NY/Prague 6 is a group exhibition at the Czech Center New York.  Organized by independent curator Omar Lopez-Chahoud, this exhibition will present new work by both Prague and New York City-based artists whose practices range from installation and public art projects, to sculpture and painting, to photo-based work and performance.

Participating artists are at different stages of their careers and represent a mix of ethnic and cultural backgrounds.
In the summer of 2010, Franklin Evans, Brendan Fernandes, Katie Holten, Robert Melee, David Scanavino and Xaviera Simmons were invited to produce projects while in residence at Chateau Trebesice in the Czech Republic.

The artists were chosen based on the quality of their work, their ability to create work   in a short time frame within the context of a new environment, and their interest in learning about the history and location of the site. Lopez-Chahoud worked closely with the artists to facilitate the realization of their projects.

To continue fostering a cultural dialogue between the two cities, the NYC artists and the curator selected seven Prague artists to exhibit with them at the Czech Center in NYC: collaborative duo David Böhm & Jiří Franta, Ivars Gravlejs, Eva Koťátková, Alena Kotzmannová, Alice Nikitinová, and Eugenio Percossi.
The participating artists from Prague have also selected a group of Czech artists whose work will be on view in a video program for the duration of the exhibit.

Robert Melee
David Scanavino
Katie Holten
Xaviera Simmons
Brendan Fernandes
Franklin Evans

David Böhm
Jiří Franta
Ivars Gravlejs
Alena Kotzmannová
Eva Koťátková
Alice Nikitinová
Eugenio Percossi

Omar Lopez-Chahoud
earned MFAs from Yale University School of Art in New Haven, CT and the Royal Academy of Art in London. As an independent curator, his exhibitions include: “Never Never Land,” at the University Gallery, Florida Atlantic University, Boca Raton, FL and the Museum of Contemporary Art, Tampa, FL; “Hash Brown Potatoes,” at Smack Mellon in Brooklyn, NY; and a curatorial project in connection with “Crossing the Line,” at the Queens Museum of Art in Queens, NY. He is one of the founders of The Brewster Project, a program of site specific installations in the town of Brewster, NY (2001-2002).
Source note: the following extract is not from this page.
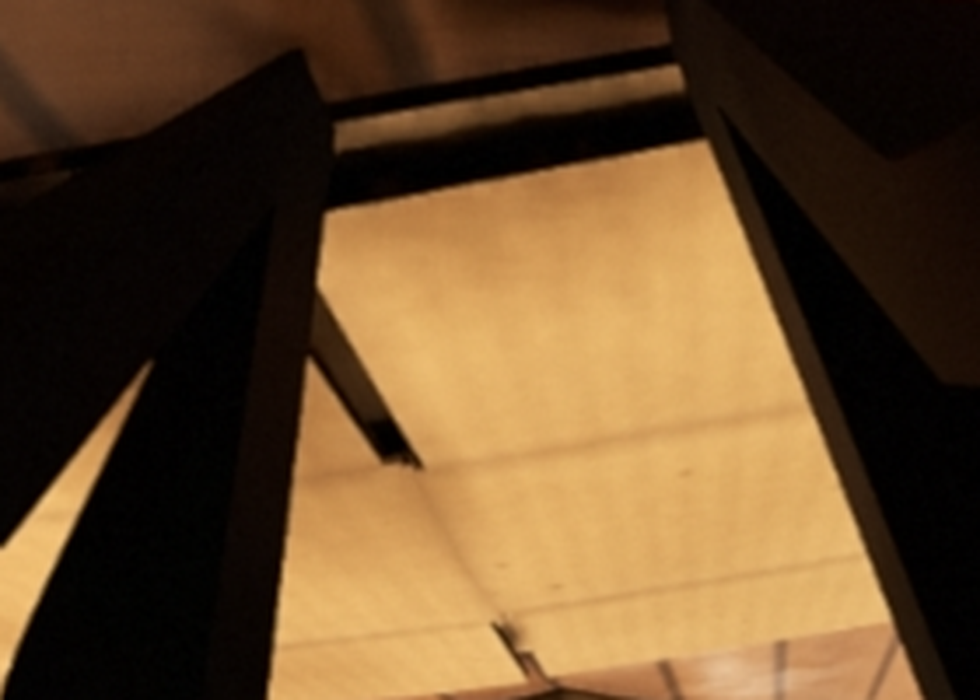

He has also curated exhibitions at Cuchifritos and Artists’ Space, both in NYC, and has written essays for several publications including the catalogues for Dynasty (2006) and Rewind/ReCast/Review (2005). Lopez-Chahoud has participated in curatorial panel discussions at Artists' Space; Art in General; P.S.1; The Whitney Museum of American Art in New York City. He was a guest critic at Art Omi in 2007.

Franklin Evans’s process-oriented painting installations offer measurements of architectural space, image materiality, and time. He presents a theatrical painting environment that collapses, accelerates and simultaneously extends its own archivality and the idea of the archival through viewer interaction and time's passage. In floornote2010, diaristic drawings and recorded thought from the recent past (2005-2010) are laminated and laid as tiles on the floor of the gallery. Through the audience's repeated walking over that floor, the temporary preservation of images and notes is disrupted through physical wear.

Brendan Fernandes’s work investigates the concept of authenticity as an ideological construct used by both dominant and subordinate cultures to their own ends. Definitions of “authenticity” shape cultural experience, and thus, the formation of identity.
In his recent work, he explores the dilemmas and codes created by language through ethnicity and sub-culture; the artist specifically looks at how vernacular can be learned and then forgotten once removed from its place of origin.

Katie Holten’s work addresses the relationship between and among nature, social construction, and memory. The New York-based Irish artist directs our attention to physical and conceptual objects and phenomena that are often overlooked. At the root of Holten’s practice is a love of drawing.
Her piece Civilized Man's Eight Deadly Sins (New York version)combines found objects, sculptures and drawing in an installation that mirrors her work shown at the FUTURA gallery in Prague for the first NY/Prague 6 exhibition. Katie often works in black and white but for this project she incorporates Cosmic Turquoise, the average color of the universe as (incorrectly) determined by astronomers at the John Hopkins University, Baltimore. This new work continues Katie's exploration and ongoing interest in organic processes and in the relationship between drawing and object.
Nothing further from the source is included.